Cyclic nucleotides promote monocyte differentiation toward a DC-SIGN+ (CD209) intermediate cell and impair differentiation into dendritic cells.

Recruitment of monocytes into tissues and their differentiation into macrophages or dendritic cells (DCs) depend on the microenvironment of the inflammatory site. Although many factors affecting this process have been identified, the intracellular signaling pathways implicated are poorly understood. We found that cyclic nucleotides regulate certain steps of monocyte differentiation into DCs. Increased levels of the cyclic nucleotides, cAMP or cGMP, inhibit differentiation of CD14(+)/CD1a(low) monocytes into CD14(-)/CD1a(high) DCs. However, DC-specific ICAM-3-grabbing nonintegrin (CD209) up-regulation was not affected by cyclic nucleotides, indicating that DC development was not blocked at the monocyte stage. Interestingly, Ag-presenting function was increased by cyclic nucleotides, as measured by the higher expression of MHC class II, CD86, and an increased ability to stimulate CD4(+) T cell proliferation in allogeneic MLRs.

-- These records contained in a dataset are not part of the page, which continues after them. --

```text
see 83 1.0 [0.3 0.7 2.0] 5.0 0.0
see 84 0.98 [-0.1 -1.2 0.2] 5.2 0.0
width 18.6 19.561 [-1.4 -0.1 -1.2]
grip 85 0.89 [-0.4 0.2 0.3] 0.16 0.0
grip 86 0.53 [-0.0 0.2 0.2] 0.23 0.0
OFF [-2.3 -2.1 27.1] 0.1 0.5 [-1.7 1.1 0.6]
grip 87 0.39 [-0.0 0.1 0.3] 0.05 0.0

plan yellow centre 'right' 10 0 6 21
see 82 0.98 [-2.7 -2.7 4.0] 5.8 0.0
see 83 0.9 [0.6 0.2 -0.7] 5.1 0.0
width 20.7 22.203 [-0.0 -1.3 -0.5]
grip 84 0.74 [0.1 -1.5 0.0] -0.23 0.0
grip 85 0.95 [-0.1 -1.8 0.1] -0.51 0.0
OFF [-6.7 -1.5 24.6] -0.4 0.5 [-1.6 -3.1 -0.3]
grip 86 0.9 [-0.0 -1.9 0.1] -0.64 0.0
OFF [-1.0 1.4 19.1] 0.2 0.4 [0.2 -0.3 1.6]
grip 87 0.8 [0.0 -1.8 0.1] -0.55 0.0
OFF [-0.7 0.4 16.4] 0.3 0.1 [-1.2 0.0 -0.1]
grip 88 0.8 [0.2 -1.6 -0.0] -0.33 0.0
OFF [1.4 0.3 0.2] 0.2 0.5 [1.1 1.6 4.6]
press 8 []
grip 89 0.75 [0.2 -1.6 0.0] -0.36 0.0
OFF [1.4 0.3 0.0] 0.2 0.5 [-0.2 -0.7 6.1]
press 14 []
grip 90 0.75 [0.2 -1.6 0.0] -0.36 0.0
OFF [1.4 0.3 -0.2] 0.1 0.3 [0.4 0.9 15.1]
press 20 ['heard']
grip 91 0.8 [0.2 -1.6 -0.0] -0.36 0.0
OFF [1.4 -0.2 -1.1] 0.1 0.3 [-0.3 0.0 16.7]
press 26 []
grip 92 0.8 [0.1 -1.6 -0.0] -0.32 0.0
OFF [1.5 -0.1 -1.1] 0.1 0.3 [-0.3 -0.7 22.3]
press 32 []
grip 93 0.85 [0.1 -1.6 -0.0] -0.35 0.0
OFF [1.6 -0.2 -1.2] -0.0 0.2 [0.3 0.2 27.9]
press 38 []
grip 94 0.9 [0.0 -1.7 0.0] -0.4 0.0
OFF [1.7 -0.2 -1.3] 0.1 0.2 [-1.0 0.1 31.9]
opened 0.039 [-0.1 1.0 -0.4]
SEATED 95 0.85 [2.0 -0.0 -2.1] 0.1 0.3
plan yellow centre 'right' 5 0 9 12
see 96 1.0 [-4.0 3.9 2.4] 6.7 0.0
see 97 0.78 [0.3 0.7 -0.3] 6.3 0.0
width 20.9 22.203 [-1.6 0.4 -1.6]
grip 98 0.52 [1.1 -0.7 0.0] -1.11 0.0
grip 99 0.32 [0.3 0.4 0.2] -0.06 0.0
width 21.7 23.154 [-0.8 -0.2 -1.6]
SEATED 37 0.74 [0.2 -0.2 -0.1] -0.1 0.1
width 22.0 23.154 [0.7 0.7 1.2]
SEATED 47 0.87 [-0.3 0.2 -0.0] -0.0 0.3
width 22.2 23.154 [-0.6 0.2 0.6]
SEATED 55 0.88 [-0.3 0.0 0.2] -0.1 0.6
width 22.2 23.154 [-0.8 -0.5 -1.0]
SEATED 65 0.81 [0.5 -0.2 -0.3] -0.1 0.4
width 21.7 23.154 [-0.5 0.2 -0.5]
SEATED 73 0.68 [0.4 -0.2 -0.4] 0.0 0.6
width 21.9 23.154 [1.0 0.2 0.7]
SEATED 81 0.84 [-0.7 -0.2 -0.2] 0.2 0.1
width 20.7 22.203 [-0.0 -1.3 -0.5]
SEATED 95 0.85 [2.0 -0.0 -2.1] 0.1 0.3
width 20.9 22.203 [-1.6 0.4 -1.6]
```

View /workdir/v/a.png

Although cyclic nucleotides do not completely block DC differentiation, they do block the ability of DCs to be induced to mature by LPS. Treatment during DC differentiation with either cAMP or cGMP analogues hampered LPS-induced expression of CD83, DC-LAMP, and CCR7 and the ability of DCs to migrate toward CCL19/macrophage-inflammatory protein 3beta. Interestingly, the induction of a CD16(+) subpopulation of cells was also observed. Thus, signals causing an increase in either cAMP or cGMP levels during monocyte recruitment to inflammatory sites may restrain the activation of acquired immunity by blocking DC development and migration to lymph nodes. At the same time, these signals promote development of an active intermediate cell type having properties between those of macrophages and DCs, which might contribute to the innate immune response in the periphery.